Abstract

Having a child with chronic pain impacts a parent's life. Reciprocally, parent cognitive, affective, and behavioral responses to the child's chronic pain can influence the child's pain experience. The purpose of this study is to develop a brief self-report screening tool (Parent Risk and Impact Screening Measure [PRISM]) of parent psychosocial functioning and behavioral responses to child pain. This measure assesses parents' reports of their own stress, health, psychosocial functioning, and disruption in activities due to their child's pain and related disability. In an effort to preliminarily validate this screening tool, we examined the PRISM in relation to existing measures of parent distress, parent behavior, and child functioning.

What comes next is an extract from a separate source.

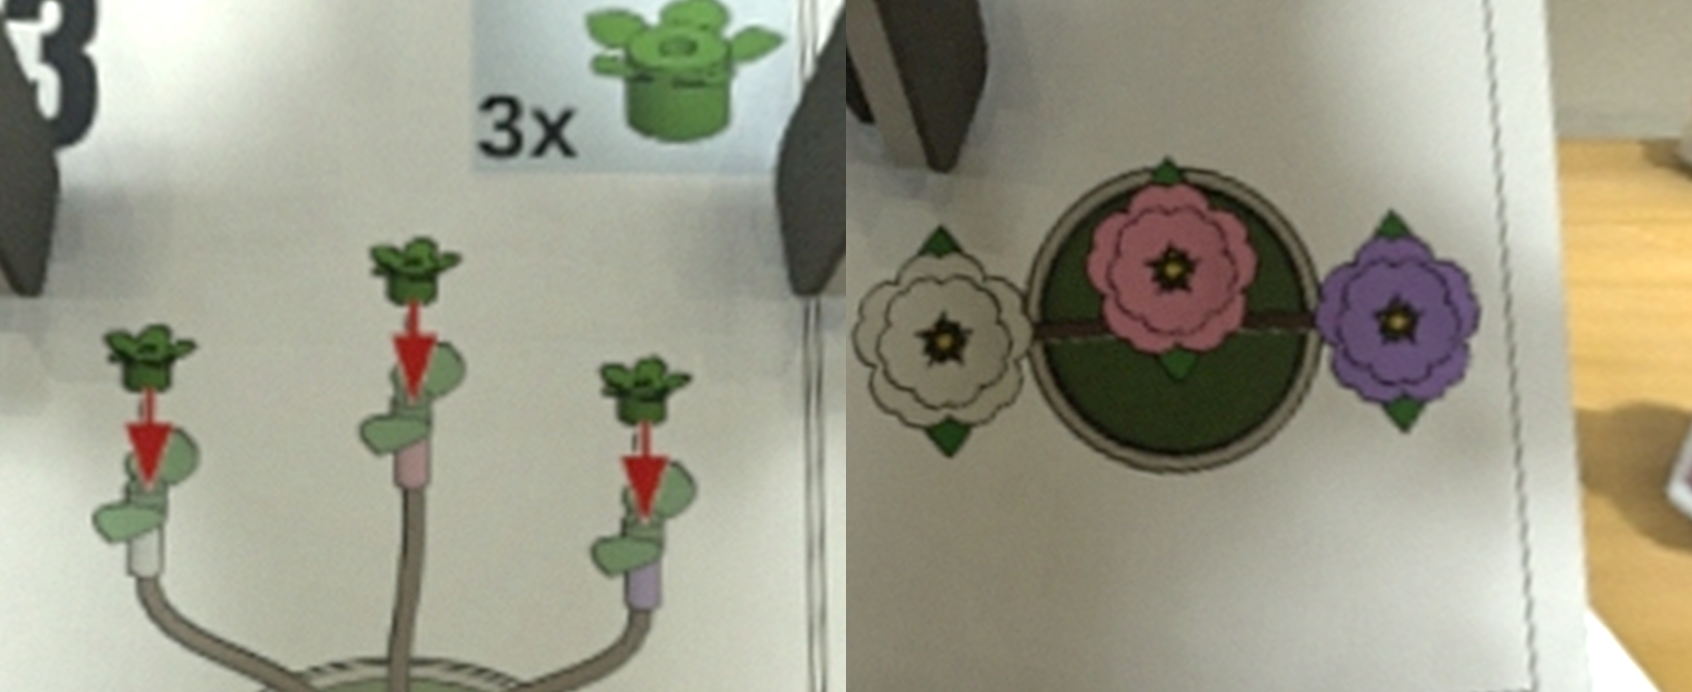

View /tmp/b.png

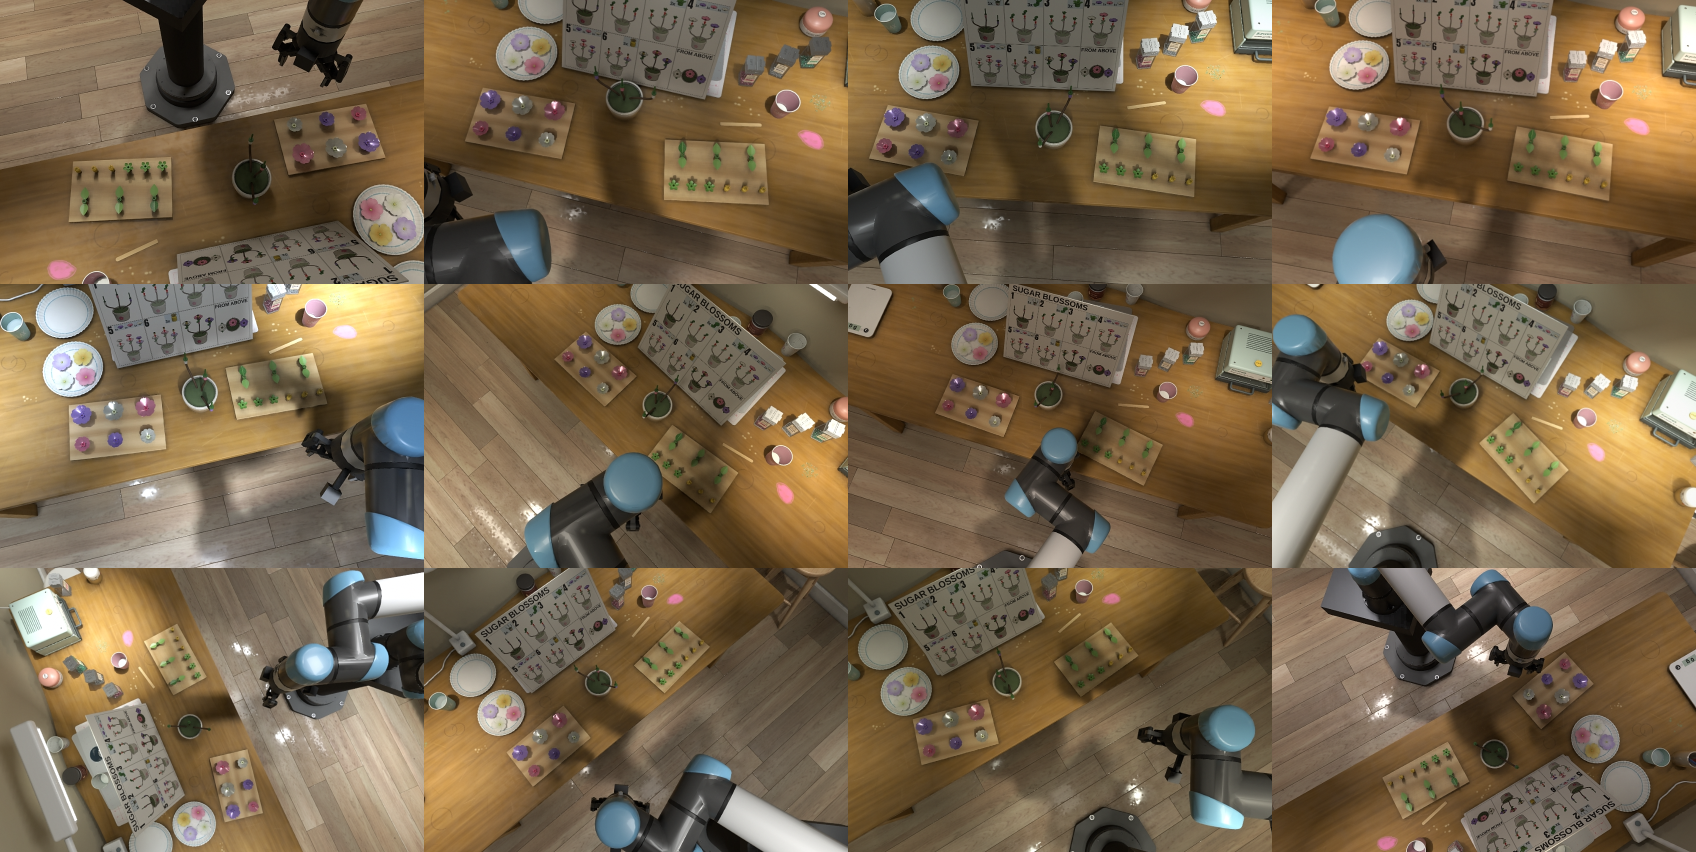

An initial 30-item PRISM was administered to 229 parents of children with persistent pain. Parents also reported on distress, protectiveness, pain catastrophizing and family impact, and youth completed measures of pain, pain-related disability, and quality of life. Item refinement resulted in a final 12-item PRISM tool. The PRISM demonstrates strong internal consistency, and initial support for construct validity was shown by associations with parent distress, protectiveness, and catastrophizing. Results also revealed higher PRISM scores are associated with higher child pain intensity, greater functional disability, and poorer quality of life. Cutoff scores were determined to identify parents at differing levels of risk. The PRISM is a brief and clinically important means of screening parent distress and behaviors associated with child pain-related dysfunction. Further validation will use PRISM in longitudinal studies, particularly testing PRISM scores as a predictor of parent and child outcomes over time.